Determining the carbonation depth is of paramount importance in assessing the durability of cementitious materials as the carbonation process alters their near-surface physicochemical properties. This paper introduces a novel quantitative ultrasound (QUS) technique capable of nondestructively identifying the carbonation depth, regardless of the tortuosity of the carbonation front. A 2.5 MHz phased array transducer was employed to construct beamformed radio frequency images and measure two microstructure-dependent parameters spectral slope (SS) and spectral intercept (SI) based on backscatter and attenuation coefficients. The change in obtained SS and SI were then visualized as QUS images, which displayed the geometry of the carbonation front, correlating with images constructed using a phenolphthalein solution (1.6 mm difference in depth). Mineral compositions and porosities were analyzed to account for microstructural changes in each layer. This study opens an opportunity for nondestructive detection of carbonation depth, overcoming the limitations in conventional methods or regression-based approaches.


In the cement sector, the carbonation process has been considered as one of the strategies for mitigating CO2 emissions owing to its ability to capture atmospheric CO2 [1]. The main mechanism underlying the carbonation process is the reaction between hydration products (e.g., Ca(OH)2) and atmospheric CO2, trapping CO2 into concrete structures. Despite a long-term durability issue caused by the drop in pH (<9), which initiates the corrosion of reinforcements, the carbonation process holds the potential to induce a synergistic effect on improving the durability performance via the carbonation products (e.g., CaCO3), such as densification of porosities [[2], [3], [4]], crack healing [5,6], and occasionally strength enhancement [[7], [8], [9]]. For this reason, extensive research has been conducted to elucidate the essential features of carbonation regarding pH level [10,11], mineral composition [2,12,13], microstructure [14,15], density [[16], [17], [18]], portlandite depletion [19], and carbonation shrinkage [20,21] in cementitious materials (near the surface).

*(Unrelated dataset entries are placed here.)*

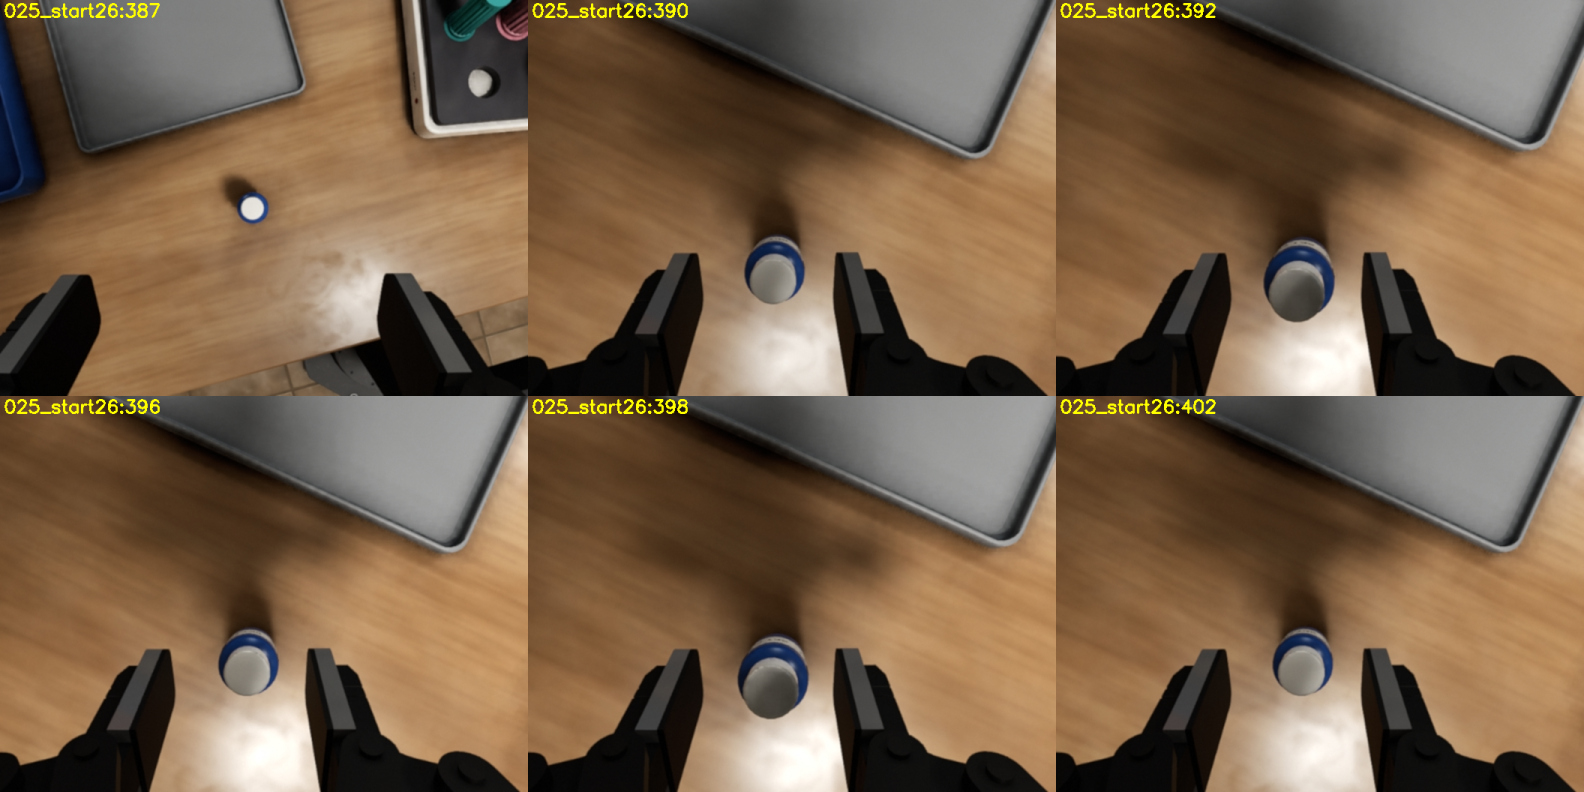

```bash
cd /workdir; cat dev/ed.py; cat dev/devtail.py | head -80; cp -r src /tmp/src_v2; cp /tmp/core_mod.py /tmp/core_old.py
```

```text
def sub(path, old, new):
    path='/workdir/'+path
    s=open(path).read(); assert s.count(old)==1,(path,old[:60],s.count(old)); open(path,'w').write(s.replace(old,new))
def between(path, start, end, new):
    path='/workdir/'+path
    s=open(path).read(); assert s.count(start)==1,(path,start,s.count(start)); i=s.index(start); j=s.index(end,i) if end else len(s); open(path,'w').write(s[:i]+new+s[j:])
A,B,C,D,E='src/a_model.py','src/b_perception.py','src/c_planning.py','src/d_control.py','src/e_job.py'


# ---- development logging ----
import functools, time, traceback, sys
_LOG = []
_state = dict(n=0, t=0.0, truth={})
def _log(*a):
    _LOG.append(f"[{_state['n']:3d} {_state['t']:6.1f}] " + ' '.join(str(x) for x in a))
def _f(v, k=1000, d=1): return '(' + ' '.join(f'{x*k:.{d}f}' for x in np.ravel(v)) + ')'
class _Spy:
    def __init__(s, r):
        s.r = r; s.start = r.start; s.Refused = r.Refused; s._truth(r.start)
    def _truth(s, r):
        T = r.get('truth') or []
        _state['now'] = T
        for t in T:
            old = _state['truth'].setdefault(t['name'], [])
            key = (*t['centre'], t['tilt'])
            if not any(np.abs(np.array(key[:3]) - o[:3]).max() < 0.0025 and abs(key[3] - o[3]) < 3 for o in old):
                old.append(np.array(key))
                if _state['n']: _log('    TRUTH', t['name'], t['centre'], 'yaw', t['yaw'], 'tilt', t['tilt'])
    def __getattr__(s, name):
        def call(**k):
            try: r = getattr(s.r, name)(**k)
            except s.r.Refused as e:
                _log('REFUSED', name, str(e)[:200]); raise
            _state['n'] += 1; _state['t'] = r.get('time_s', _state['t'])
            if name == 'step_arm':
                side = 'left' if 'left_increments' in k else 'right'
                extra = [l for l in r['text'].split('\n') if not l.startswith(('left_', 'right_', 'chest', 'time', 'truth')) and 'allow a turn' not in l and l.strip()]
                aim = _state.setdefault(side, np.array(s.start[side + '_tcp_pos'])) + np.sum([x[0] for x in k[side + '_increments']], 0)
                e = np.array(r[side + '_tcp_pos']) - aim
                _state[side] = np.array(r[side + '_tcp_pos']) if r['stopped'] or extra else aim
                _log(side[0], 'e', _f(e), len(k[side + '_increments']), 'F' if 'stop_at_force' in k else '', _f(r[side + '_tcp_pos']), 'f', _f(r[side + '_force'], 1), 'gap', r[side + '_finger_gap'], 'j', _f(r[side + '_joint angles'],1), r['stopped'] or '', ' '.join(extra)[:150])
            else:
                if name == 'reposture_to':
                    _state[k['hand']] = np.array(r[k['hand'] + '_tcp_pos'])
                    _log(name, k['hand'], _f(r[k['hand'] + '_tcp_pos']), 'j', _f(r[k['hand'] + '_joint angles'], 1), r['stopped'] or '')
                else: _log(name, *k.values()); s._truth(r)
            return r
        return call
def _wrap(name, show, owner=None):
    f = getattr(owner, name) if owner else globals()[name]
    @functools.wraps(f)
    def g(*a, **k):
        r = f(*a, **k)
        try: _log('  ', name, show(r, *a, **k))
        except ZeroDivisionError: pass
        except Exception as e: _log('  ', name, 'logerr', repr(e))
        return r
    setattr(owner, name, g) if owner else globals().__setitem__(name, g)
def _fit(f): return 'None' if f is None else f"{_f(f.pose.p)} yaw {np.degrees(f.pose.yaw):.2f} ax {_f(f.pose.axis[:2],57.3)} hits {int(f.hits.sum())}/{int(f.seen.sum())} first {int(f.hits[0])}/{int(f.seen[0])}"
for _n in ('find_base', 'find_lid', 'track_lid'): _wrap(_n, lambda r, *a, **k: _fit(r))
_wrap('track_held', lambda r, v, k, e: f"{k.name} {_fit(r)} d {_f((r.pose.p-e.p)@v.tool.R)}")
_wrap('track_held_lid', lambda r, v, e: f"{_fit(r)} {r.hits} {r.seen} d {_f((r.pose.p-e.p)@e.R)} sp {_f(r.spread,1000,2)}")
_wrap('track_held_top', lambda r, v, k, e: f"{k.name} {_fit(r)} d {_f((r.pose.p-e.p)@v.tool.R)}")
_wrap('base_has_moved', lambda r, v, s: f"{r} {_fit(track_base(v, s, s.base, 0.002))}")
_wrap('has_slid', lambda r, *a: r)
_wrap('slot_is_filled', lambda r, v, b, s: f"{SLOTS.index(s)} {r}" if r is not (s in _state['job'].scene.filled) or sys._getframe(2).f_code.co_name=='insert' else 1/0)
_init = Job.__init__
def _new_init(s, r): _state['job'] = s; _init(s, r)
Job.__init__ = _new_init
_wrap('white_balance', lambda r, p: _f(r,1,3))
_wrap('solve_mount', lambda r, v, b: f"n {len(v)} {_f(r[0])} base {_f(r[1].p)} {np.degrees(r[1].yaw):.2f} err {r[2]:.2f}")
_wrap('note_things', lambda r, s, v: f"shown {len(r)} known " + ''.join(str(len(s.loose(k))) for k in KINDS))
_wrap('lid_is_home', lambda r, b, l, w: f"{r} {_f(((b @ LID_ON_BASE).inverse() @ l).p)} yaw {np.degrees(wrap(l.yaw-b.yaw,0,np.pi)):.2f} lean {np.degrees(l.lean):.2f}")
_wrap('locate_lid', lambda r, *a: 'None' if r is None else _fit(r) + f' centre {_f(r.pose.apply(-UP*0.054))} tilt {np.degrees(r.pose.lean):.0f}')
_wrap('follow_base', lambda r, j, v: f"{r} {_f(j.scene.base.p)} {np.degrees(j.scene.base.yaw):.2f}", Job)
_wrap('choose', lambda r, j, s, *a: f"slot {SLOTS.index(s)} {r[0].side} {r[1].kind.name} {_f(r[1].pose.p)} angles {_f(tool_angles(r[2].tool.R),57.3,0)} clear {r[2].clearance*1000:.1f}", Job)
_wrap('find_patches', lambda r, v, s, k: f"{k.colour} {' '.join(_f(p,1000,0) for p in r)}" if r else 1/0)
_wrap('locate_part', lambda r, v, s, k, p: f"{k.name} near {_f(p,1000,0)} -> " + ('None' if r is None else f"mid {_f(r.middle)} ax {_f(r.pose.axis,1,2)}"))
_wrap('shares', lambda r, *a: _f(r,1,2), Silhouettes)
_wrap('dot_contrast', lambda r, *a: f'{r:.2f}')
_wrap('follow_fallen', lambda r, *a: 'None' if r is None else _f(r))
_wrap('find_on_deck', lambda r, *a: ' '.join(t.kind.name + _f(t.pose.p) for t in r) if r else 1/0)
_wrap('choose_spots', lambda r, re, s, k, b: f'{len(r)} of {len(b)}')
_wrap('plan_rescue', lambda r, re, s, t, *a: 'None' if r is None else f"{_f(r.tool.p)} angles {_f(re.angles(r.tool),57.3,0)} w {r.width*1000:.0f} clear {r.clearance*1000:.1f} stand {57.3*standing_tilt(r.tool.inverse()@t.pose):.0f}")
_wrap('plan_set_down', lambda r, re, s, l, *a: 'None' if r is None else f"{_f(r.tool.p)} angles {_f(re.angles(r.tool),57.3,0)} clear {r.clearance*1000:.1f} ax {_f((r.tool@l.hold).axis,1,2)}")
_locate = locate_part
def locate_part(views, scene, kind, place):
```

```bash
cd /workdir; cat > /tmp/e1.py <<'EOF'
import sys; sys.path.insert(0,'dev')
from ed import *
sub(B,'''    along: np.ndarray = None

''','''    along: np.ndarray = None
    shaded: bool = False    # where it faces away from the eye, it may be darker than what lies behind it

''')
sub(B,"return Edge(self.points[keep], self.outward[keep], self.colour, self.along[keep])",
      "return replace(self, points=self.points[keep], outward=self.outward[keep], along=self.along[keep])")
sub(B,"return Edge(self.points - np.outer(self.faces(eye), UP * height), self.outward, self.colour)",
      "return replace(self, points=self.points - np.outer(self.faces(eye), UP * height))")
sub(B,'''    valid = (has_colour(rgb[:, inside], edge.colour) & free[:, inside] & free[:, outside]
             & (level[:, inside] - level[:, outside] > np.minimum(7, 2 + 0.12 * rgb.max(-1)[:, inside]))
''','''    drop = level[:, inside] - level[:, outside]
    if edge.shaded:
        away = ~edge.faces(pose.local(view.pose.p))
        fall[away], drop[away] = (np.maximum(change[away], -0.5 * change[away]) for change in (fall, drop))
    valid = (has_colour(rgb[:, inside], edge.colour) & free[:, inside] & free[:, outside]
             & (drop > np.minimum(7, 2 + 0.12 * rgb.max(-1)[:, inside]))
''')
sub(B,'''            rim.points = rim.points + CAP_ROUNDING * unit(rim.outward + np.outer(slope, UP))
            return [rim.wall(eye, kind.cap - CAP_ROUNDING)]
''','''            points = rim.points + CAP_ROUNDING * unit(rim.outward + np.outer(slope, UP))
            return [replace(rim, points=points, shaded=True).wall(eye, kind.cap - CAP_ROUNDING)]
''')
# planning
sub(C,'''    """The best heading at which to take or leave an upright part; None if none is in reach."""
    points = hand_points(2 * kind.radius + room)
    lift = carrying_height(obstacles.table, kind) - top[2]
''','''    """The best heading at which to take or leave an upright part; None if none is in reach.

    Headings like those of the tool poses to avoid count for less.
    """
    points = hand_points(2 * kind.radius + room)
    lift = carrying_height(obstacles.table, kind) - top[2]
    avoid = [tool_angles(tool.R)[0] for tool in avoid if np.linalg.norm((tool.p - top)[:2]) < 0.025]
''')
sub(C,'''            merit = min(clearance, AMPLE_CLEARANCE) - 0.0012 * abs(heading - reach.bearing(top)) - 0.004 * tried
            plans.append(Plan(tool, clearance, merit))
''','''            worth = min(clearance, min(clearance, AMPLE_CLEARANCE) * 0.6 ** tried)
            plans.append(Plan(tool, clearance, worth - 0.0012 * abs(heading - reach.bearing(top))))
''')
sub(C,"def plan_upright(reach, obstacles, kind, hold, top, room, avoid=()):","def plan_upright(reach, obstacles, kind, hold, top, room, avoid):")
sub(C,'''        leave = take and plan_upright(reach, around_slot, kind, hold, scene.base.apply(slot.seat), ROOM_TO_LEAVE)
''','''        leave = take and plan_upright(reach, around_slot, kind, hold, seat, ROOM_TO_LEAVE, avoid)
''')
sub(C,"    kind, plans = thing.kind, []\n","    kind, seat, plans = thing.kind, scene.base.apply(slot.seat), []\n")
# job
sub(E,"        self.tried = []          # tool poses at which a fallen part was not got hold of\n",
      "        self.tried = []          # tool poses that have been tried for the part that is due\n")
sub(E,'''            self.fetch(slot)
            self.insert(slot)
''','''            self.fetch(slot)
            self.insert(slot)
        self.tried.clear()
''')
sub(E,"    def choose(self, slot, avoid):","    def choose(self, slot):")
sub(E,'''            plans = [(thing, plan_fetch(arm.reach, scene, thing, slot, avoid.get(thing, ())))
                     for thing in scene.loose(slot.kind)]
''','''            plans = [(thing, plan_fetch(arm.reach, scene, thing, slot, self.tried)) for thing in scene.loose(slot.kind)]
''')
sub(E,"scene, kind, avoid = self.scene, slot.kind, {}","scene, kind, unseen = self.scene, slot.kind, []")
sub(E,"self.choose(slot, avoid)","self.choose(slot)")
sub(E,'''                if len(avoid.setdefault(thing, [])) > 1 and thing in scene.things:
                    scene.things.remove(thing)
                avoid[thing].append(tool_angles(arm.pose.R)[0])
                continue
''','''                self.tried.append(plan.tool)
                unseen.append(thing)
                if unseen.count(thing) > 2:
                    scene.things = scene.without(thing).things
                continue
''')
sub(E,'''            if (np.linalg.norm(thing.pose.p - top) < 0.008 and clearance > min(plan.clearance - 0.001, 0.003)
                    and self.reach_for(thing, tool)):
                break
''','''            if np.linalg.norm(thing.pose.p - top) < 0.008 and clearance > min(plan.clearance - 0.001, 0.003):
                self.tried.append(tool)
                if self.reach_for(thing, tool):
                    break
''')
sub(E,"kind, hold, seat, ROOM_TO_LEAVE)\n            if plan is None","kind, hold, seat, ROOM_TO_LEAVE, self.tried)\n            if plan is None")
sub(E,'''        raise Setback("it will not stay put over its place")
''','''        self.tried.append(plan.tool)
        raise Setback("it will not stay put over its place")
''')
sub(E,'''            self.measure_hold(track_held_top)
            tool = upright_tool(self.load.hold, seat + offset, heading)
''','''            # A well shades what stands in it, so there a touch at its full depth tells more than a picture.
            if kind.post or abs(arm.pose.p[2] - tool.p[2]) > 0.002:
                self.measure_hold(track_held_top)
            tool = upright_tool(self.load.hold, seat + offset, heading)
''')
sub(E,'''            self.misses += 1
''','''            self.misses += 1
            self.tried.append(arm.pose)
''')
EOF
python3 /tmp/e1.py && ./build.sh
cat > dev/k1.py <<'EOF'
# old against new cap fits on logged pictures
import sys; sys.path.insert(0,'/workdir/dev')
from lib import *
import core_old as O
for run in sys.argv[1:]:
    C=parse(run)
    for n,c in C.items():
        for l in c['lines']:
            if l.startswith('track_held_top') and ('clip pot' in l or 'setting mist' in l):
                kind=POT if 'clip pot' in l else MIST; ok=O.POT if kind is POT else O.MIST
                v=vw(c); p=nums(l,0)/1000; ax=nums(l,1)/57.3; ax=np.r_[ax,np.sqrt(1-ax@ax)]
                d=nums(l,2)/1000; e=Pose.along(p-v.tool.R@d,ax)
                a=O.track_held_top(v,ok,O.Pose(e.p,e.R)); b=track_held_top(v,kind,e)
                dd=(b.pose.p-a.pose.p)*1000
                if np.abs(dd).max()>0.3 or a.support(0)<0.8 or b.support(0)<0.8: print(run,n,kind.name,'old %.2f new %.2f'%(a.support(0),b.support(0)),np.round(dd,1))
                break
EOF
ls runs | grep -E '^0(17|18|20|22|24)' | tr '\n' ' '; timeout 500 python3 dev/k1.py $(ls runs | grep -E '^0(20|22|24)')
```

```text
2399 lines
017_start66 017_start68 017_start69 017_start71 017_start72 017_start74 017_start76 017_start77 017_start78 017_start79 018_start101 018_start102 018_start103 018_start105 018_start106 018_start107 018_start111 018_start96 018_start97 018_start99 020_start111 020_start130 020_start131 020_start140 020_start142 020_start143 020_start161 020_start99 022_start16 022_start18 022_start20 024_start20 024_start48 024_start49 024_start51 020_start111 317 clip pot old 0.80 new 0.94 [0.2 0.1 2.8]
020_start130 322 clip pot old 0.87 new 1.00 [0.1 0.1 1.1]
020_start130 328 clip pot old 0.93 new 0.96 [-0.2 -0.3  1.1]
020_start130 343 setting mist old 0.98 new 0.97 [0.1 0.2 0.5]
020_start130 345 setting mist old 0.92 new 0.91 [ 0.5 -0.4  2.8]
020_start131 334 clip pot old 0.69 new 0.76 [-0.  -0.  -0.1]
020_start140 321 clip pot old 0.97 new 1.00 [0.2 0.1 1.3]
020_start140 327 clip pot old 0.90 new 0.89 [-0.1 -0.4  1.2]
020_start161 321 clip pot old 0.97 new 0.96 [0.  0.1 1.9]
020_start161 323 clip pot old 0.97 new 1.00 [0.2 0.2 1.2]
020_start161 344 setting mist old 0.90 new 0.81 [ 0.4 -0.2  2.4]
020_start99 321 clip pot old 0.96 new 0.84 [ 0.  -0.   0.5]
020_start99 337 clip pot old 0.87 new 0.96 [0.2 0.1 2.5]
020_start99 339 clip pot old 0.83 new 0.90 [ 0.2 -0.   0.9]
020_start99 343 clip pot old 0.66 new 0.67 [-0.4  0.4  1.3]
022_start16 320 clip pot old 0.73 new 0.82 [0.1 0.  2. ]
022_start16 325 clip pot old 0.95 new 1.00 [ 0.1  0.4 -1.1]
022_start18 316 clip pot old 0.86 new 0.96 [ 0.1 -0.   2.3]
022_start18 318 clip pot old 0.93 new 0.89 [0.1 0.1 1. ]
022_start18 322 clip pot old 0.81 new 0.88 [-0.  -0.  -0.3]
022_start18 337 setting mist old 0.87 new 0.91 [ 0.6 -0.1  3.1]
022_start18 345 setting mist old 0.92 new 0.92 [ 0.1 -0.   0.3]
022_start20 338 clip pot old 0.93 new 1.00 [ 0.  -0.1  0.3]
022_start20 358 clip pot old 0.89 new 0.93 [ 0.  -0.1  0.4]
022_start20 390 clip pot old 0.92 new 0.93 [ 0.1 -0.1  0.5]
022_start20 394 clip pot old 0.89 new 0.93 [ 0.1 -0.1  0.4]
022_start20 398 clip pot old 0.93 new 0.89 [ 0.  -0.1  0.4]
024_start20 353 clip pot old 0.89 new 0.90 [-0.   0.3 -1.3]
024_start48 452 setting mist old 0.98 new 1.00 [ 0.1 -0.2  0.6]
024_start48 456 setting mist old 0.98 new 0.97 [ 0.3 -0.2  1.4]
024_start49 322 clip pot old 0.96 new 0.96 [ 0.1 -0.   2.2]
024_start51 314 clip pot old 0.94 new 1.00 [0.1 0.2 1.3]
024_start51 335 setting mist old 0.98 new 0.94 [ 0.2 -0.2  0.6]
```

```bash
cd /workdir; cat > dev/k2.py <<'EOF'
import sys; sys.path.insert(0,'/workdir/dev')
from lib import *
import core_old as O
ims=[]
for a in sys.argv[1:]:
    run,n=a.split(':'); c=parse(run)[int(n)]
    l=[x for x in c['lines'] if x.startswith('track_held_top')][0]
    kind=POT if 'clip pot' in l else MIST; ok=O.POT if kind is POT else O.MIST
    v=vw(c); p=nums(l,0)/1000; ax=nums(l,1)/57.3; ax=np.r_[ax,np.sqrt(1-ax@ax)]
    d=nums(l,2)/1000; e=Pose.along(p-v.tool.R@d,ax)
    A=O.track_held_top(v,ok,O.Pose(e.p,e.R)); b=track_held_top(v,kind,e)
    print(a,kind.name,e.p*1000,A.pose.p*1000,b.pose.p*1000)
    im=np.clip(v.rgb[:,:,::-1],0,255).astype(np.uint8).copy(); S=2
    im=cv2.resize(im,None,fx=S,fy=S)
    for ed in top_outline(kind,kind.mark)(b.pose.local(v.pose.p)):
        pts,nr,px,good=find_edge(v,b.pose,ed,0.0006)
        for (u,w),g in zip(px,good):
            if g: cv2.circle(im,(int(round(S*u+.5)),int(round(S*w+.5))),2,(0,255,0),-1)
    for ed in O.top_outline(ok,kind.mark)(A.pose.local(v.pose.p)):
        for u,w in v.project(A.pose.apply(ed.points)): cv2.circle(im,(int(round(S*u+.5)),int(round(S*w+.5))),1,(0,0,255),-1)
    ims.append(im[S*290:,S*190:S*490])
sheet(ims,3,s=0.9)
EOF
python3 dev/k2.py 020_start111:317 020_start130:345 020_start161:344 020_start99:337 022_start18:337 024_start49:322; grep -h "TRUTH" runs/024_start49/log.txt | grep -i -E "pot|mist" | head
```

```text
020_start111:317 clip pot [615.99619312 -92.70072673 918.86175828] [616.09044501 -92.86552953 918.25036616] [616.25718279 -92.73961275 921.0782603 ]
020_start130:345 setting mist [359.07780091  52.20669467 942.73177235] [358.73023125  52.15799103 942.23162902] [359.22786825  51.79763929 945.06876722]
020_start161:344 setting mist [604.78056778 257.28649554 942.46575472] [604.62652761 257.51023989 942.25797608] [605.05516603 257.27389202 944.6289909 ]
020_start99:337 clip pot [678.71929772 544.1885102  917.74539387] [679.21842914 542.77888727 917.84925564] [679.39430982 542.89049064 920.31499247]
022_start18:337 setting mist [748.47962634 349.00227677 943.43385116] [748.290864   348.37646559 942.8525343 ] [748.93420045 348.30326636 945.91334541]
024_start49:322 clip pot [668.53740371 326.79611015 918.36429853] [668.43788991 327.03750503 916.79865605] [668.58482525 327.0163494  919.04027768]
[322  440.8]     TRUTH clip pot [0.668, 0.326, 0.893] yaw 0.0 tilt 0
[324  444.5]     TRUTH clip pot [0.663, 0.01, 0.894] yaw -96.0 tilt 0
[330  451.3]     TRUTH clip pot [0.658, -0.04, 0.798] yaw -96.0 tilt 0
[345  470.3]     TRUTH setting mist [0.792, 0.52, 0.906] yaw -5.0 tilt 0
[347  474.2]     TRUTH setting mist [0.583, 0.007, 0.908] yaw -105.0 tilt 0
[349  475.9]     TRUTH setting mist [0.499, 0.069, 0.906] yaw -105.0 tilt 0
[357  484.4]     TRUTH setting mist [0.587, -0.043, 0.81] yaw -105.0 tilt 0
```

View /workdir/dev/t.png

In particular, understanding the spatial distribution of the carbonation front also called carbonation depth, is of importance because the physicochemical properties of the carbonated area may be different from those of the uncarbonated area, similar to a layered material. To estimate the carbonation front, many prediction methods have been developed based on analytical and numerical approaches considering gas diffusion and hydration kinetics. Some examples include a mathematical model for analyzing the carbonation process in concrete [22,23] and a spatial profile of the carbonation front using thermogravimetry (TG) or Quantitative X-ray diffraction (QXRD) analysis with a carbonation model [24]. The evidence in these references well accounts for the chemical reactions as well as the flow of gas and moisture. Recently, a new experimental method that visualizes the diffusion of alkalis and sulfur has been introduced, taking into account the sharpness and tortuosity of the carbonation front [25]. Nevertheless, most of the approaches introduced here have been conducted in a destructive manner and rely on the use of additional samples, only suitable for limited sample dimensions in the laboratory. Recently, prediction models based on machine-learning (ML) algorithms that consider key features of the carbonation process, e.g., exposure time and concentration of CO2, binder amount, aggregates, and water-to-binder ratio, have been developed for determining the carbonation depth [[26], [27], [28], [29], [30]]. While the ML-based approaches show some promising opportunities for linking the change in the mixture and properties with the carbonation depth, there remain important unresolved issues. For example, ML-based approaches lack the ability to consider the roughness at the carbonation front and the differences caused by the spatial distribution of aggregates and pores in the vicinity of carbonation front. Moreover, the prediction accuracy can vary depending on the quality/quantity of training data, causing a huge difficulty in collecting the input data.